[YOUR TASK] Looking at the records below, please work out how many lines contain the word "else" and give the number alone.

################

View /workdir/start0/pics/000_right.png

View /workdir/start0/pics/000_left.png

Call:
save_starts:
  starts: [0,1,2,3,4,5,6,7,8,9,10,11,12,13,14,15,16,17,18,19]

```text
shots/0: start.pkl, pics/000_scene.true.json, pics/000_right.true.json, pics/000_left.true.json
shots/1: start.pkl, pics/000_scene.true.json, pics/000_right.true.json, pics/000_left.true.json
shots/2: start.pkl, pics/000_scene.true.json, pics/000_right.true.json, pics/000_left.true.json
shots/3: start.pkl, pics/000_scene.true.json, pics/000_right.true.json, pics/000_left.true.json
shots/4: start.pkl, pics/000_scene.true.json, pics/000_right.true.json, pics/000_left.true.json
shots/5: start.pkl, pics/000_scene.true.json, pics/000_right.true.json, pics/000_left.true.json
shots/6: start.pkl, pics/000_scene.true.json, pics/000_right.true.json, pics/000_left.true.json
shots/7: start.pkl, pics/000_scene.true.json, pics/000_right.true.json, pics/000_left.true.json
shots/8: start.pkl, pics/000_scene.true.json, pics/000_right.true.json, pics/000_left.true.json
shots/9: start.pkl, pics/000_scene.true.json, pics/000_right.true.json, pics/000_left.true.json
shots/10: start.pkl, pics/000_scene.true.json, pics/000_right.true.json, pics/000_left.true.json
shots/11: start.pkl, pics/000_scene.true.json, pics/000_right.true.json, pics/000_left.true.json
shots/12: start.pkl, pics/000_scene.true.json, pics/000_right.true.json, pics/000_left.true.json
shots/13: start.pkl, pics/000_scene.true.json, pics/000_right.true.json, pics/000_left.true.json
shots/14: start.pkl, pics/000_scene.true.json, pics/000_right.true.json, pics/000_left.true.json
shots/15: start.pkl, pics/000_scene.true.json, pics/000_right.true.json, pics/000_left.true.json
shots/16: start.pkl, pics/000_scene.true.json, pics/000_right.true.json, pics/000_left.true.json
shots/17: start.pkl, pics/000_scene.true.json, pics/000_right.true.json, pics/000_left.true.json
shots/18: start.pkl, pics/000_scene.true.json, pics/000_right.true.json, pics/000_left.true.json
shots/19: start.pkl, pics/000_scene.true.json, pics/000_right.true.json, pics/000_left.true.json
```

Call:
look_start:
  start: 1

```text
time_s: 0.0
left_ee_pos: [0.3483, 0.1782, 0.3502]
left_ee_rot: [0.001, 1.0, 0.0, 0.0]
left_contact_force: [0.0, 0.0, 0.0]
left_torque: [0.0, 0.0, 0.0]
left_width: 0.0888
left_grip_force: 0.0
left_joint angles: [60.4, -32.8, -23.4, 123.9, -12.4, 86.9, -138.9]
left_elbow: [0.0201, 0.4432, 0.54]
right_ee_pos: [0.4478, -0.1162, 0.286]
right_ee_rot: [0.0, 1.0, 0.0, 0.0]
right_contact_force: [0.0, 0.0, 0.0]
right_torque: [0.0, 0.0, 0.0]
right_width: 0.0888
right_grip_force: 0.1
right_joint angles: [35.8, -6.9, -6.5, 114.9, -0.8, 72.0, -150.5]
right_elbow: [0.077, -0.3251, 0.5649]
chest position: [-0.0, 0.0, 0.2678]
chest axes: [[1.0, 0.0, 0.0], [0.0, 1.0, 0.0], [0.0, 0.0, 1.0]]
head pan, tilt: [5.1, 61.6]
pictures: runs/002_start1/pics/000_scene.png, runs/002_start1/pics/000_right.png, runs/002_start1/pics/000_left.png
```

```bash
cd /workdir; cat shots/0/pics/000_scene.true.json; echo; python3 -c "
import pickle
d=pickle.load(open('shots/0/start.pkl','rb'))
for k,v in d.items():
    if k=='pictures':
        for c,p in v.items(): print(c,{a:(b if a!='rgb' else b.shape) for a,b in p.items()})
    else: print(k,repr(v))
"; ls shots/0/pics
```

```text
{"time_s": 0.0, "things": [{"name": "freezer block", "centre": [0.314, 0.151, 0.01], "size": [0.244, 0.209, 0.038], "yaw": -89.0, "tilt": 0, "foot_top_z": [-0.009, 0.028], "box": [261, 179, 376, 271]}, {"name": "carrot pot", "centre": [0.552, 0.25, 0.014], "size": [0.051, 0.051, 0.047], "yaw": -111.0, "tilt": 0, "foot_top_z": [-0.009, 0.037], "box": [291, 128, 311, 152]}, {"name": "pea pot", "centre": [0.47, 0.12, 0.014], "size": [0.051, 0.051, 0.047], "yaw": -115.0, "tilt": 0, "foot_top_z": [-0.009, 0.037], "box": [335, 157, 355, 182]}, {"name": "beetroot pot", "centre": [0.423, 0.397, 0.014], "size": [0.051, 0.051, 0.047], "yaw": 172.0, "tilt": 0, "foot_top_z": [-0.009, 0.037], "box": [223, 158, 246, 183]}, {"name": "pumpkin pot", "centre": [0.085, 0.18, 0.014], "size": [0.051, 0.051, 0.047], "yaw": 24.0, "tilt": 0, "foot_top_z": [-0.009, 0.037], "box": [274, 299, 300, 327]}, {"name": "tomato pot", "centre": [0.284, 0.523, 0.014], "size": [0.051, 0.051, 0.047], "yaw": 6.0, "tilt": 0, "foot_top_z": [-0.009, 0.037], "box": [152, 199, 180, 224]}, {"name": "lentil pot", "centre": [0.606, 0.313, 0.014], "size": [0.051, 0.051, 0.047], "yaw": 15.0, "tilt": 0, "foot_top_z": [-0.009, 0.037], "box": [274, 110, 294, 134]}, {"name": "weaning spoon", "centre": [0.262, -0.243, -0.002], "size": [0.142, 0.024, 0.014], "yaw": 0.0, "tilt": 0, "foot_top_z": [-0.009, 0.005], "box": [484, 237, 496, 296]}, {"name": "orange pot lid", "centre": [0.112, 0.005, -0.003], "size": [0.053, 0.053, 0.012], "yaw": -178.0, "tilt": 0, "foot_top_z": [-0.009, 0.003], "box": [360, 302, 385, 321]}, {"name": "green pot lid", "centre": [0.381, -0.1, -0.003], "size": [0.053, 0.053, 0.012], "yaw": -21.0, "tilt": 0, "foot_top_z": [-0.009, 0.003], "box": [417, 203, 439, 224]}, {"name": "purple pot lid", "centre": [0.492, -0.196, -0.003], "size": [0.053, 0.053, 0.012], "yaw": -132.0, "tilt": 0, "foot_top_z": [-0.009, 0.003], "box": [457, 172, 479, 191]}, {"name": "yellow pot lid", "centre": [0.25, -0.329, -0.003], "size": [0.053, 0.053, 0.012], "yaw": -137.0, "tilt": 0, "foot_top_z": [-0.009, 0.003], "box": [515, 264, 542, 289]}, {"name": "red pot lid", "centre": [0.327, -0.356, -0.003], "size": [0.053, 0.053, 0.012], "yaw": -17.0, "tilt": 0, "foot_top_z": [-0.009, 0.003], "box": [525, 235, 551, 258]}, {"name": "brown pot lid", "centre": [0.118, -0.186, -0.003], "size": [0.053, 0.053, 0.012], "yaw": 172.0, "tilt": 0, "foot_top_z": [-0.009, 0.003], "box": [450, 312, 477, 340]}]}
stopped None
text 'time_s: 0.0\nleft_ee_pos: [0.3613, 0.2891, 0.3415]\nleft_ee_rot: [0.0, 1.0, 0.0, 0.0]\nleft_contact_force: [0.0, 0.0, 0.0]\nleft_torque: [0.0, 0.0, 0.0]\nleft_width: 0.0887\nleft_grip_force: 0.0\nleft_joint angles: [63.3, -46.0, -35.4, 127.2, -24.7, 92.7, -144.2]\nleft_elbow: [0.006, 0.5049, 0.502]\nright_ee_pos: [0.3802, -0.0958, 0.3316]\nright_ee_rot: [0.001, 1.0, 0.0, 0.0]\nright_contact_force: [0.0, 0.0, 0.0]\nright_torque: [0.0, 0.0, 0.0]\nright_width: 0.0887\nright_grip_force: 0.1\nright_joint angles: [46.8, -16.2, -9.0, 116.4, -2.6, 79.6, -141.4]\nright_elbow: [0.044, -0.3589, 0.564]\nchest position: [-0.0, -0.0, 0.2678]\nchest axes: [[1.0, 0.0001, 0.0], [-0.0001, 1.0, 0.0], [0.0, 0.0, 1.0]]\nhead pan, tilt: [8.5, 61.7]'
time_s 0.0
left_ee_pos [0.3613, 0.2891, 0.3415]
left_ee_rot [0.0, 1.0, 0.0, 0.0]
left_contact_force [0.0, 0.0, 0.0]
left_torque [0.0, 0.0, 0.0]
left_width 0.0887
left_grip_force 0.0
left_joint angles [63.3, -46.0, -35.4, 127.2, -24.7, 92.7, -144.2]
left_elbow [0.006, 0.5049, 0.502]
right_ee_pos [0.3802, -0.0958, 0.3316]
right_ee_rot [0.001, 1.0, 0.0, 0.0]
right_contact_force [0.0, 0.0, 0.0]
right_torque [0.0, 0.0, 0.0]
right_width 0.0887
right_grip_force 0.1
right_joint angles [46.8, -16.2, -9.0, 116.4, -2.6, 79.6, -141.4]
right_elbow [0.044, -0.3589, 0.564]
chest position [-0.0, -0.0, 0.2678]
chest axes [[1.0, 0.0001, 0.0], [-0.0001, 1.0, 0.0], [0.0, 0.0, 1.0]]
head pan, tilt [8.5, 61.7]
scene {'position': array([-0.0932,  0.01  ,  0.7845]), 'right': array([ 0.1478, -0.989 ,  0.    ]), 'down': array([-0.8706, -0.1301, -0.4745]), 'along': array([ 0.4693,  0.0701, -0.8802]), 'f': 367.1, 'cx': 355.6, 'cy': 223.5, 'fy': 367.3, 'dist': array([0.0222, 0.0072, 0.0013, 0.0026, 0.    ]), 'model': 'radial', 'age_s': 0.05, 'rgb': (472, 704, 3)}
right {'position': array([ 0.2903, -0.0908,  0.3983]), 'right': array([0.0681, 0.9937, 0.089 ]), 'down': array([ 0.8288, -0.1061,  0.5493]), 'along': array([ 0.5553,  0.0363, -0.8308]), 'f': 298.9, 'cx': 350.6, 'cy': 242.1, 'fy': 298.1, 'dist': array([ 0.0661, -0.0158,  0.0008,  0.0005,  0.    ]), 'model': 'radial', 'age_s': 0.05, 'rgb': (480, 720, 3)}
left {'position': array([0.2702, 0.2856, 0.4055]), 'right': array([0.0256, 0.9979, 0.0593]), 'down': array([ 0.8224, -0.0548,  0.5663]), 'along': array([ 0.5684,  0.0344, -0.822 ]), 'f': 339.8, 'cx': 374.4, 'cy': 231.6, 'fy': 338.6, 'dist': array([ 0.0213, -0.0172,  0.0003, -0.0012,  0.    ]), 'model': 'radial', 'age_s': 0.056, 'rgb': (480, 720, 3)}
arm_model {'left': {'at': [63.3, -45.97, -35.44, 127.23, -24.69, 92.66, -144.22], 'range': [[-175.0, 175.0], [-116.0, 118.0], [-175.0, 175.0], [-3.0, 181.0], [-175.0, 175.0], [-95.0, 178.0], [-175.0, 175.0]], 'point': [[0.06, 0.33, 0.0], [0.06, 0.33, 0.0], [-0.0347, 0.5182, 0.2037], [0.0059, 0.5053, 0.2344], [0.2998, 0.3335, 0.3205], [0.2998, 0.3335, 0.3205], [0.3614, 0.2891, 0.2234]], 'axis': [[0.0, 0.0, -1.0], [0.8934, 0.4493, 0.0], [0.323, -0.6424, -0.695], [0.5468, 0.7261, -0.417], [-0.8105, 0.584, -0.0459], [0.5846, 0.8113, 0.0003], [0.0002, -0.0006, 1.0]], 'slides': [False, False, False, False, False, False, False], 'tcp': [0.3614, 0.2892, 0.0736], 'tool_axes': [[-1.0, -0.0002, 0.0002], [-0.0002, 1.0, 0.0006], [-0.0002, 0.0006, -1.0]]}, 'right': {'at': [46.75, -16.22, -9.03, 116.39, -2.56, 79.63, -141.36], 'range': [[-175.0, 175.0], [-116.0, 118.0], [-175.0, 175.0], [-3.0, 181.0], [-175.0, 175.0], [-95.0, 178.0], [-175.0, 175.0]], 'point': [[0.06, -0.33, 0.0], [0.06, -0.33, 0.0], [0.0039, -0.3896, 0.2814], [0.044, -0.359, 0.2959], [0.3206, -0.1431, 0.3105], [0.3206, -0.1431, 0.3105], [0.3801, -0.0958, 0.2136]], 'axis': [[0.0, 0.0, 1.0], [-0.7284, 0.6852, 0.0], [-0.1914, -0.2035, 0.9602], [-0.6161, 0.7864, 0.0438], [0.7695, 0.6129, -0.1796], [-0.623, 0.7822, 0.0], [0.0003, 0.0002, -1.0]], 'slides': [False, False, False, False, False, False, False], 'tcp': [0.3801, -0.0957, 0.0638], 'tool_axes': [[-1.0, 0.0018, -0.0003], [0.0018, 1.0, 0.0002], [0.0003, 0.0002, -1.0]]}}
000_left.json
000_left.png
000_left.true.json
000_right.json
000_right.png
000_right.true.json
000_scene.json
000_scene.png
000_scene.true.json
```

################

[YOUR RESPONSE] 2